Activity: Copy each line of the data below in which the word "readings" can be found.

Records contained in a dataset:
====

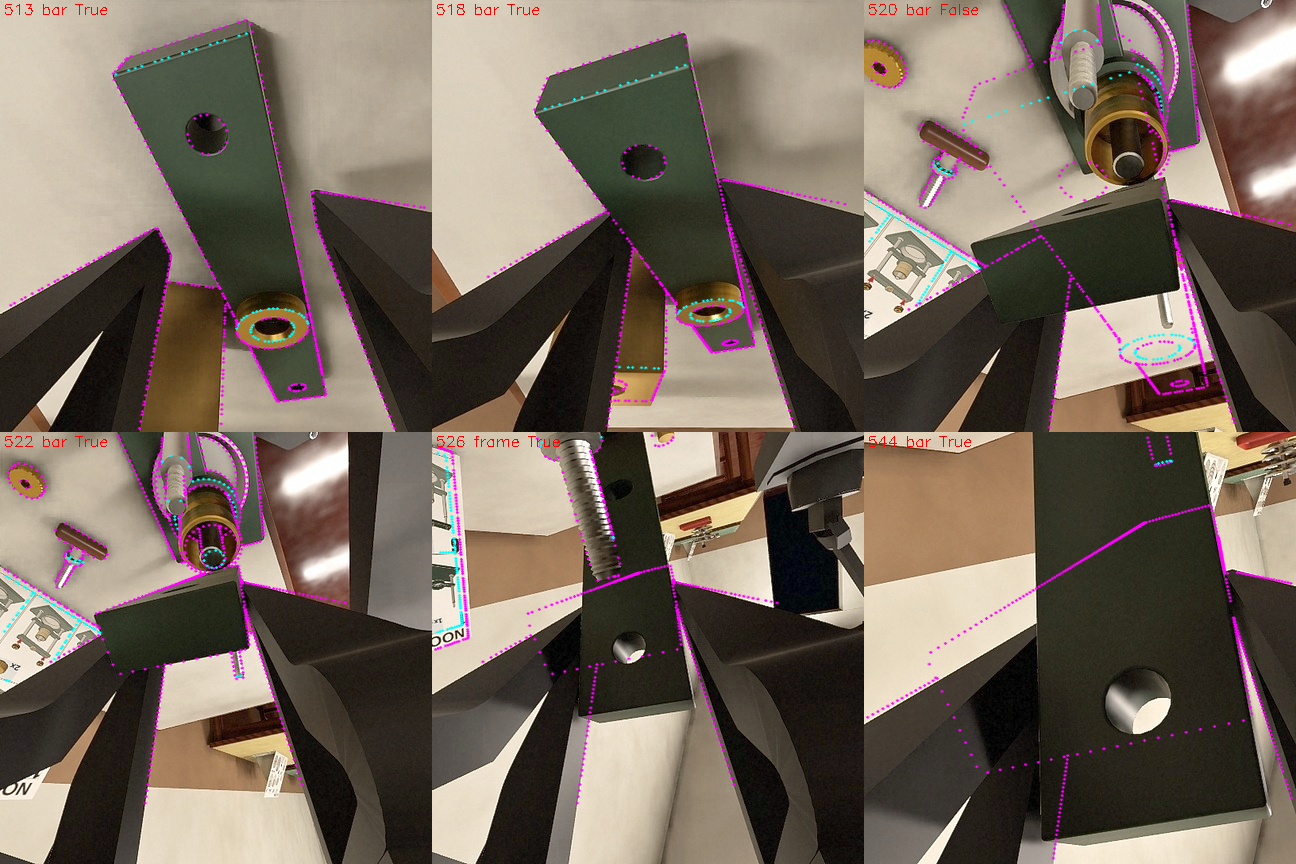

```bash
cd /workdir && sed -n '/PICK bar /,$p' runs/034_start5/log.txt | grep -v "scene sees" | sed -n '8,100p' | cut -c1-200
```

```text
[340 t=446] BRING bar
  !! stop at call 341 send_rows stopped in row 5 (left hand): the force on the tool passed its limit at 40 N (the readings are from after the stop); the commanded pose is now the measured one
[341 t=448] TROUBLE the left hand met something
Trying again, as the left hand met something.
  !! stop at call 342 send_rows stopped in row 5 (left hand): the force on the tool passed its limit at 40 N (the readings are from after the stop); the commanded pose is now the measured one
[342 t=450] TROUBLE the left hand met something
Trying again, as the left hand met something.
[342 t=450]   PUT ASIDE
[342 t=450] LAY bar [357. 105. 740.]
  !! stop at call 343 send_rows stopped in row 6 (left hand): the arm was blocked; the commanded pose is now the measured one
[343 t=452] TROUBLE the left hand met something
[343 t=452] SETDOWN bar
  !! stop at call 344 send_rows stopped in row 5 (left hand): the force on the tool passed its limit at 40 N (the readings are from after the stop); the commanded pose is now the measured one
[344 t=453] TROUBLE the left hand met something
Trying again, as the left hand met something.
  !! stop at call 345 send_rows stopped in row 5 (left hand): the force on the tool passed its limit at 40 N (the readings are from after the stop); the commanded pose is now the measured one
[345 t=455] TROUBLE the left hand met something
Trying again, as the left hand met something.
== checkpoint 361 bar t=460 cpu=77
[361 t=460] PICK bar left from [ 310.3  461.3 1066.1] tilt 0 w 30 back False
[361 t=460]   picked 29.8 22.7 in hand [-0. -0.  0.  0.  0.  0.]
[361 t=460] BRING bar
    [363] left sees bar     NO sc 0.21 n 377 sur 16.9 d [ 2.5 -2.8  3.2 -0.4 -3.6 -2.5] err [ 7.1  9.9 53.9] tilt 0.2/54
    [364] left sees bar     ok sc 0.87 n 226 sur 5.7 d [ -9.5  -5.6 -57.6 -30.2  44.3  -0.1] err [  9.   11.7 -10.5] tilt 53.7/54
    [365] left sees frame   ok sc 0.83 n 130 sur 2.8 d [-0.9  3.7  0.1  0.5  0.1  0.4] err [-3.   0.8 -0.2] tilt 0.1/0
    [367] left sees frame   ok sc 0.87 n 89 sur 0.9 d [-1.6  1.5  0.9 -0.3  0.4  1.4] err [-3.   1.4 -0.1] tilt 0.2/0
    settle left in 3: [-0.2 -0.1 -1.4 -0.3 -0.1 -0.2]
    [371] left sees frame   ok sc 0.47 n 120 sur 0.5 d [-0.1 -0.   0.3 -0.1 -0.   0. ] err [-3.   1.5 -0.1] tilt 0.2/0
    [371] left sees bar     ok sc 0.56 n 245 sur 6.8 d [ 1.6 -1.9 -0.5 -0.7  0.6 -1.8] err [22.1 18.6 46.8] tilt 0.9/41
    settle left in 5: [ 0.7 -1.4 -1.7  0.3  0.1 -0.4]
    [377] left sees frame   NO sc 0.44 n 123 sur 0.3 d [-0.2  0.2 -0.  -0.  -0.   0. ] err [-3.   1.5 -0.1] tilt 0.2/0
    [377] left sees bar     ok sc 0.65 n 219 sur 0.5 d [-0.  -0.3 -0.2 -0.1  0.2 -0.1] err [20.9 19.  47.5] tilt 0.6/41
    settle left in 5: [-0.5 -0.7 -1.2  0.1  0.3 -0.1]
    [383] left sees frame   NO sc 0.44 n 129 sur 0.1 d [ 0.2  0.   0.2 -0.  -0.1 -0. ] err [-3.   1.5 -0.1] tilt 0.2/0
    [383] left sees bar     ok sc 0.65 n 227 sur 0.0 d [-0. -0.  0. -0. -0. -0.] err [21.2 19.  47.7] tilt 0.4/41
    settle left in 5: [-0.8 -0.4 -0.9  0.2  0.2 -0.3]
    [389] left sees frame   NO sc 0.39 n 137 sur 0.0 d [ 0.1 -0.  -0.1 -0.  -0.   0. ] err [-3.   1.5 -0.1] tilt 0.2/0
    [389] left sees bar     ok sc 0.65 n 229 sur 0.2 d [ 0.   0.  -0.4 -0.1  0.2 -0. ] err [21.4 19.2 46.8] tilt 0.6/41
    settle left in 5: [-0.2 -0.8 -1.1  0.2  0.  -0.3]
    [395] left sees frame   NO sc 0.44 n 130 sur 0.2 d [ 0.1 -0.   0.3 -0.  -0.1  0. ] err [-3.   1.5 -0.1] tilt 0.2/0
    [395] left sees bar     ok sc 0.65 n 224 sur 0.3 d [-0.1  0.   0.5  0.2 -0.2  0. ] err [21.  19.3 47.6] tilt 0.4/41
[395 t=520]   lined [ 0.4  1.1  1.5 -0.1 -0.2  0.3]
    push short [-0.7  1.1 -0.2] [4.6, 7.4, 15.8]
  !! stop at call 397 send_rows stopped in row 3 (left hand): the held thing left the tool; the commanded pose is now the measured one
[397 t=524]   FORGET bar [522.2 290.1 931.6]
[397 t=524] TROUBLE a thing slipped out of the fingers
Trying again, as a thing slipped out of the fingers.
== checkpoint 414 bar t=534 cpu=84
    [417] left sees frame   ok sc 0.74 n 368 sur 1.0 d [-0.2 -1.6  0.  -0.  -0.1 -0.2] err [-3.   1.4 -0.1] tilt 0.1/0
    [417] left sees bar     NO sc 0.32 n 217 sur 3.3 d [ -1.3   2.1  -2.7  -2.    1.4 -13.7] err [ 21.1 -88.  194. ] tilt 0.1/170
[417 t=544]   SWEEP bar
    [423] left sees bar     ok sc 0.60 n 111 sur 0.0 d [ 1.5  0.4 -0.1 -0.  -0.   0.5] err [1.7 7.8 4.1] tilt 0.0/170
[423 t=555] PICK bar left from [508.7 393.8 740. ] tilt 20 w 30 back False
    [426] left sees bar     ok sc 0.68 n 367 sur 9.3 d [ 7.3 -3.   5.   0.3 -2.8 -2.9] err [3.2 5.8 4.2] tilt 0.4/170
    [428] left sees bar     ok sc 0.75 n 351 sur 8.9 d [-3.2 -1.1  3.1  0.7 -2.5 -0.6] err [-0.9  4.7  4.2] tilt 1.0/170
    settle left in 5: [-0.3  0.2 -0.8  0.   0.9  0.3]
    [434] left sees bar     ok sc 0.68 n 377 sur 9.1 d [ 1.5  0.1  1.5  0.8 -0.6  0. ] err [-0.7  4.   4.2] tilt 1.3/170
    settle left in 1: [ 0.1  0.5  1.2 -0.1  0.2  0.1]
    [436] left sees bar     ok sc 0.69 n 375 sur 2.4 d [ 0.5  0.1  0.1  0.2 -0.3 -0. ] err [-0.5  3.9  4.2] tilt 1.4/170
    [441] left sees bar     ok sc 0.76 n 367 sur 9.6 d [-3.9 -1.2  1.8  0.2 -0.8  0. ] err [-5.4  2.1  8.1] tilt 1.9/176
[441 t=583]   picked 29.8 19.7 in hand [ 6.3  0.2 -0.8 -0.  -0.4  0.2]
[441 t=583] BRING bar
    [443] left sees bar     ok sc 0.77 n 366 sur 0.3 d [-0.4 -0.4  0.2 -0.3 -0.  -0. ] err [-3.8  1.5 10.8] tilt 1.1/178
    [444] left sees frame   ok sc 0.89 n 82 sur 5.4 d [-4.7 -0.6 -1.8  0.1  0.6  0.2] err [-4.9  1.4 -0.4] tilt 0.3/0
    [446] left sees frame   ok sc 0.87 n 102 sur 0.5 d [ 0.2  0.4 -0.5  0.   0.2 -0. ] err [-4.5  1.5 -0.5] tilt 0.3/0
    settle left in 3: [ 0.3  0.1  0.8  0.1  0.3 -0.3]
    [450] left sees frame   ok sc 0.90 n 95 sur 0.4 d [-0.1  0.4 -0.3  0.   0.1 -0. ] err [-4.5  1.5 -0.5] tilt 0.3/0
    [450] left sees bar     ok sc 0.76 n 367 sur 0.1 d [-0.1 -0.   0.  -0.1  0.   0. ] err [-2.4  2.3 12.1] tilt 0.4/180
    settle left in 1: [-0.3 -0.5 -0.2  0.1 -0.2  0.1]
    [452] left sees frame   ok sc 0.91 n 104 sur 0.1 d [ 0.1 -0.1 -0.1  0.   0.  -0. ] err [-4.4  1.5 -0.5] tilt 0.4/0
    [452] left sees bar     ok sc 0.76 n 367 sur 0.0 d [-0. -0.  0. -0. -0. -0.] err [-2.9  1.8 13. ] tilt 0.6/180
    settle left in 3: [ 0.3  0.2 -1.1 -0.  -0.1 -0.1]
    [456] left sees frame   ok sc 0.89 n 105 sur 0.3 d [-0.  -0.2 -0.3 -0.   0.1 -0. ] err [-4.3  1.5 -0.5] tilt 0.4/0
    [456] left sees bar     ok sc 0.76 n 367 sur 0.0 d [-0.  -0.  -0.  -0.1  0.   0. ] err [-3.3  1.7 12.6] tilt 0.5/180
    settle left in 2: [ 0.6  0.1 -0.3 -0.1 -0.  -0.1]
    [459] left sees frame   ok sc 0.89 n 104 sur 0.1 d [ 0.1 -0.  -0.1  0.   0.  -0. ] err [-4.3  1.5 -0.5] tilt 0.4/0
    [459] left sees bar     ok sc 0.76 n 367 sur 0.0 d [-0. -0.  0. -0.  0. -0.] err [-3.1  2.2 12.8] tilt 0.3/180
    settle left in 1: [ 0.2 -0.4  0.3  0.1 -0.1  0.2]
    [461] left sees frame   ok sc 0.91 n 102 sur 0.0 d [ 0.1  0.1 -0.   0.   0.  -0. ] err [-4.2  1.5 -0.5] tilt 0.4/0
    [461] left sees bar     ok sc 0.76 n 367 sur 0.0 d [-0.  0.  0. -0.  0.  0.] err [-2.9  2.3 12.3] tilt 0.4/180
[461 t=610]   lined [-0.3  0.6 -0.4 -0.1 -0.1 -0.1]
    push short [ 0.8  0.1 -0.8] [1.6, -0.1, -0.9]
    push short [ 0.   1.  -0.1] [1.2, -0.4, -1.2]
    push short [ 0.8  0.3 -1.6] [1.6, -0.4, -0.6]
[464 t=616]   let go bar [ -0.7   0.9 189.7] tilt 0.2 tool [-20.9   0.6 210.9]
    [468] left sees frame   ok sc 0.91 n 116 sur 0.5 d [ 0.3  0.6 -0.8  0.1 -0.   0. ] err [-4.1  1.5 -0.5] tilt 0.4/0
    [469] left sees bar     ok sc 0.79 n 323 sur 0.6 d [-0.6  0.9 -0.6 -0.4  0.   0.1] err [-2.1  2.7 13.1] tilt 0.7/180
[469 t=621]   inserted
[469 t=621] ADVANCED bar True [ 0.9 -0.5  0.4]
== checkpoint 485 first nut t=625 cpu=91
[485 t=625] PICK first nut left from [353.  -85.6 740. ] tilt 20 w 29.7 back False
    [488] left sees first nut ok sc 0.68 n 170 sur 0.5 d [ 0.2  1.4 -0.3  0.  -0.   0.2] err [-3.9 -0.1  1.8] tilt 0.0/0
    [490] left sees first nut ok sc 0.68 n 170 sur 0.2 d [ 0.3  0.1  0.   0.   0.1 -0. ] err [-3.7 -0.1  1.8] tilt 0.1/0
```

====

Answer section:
  !! stop at call 341 send_rows stopped in row 5 (left hand): the force on the tool passed its limit at 40 N (the readings are from after the stop); the commanded pose is now the measured one
  !! stop at call 342 send_rows stopped in row 5 (left hand): the force on the tool passed its limit at 40 N (the readings are from after the stop); the commanded pose is now the measured one
  !! stop at call 344 send_rows stopped in row 5 (left hand): the force on the tool passed its limit at 40 N (the readings are from after the stop); the commanded pose is now the measured one
  !! stop at call 345 send_rows stopped in row 5 (left hand): the force on the tool passed its limit at 40 N (the readings are from after the stop); the commanded pose is now the measured one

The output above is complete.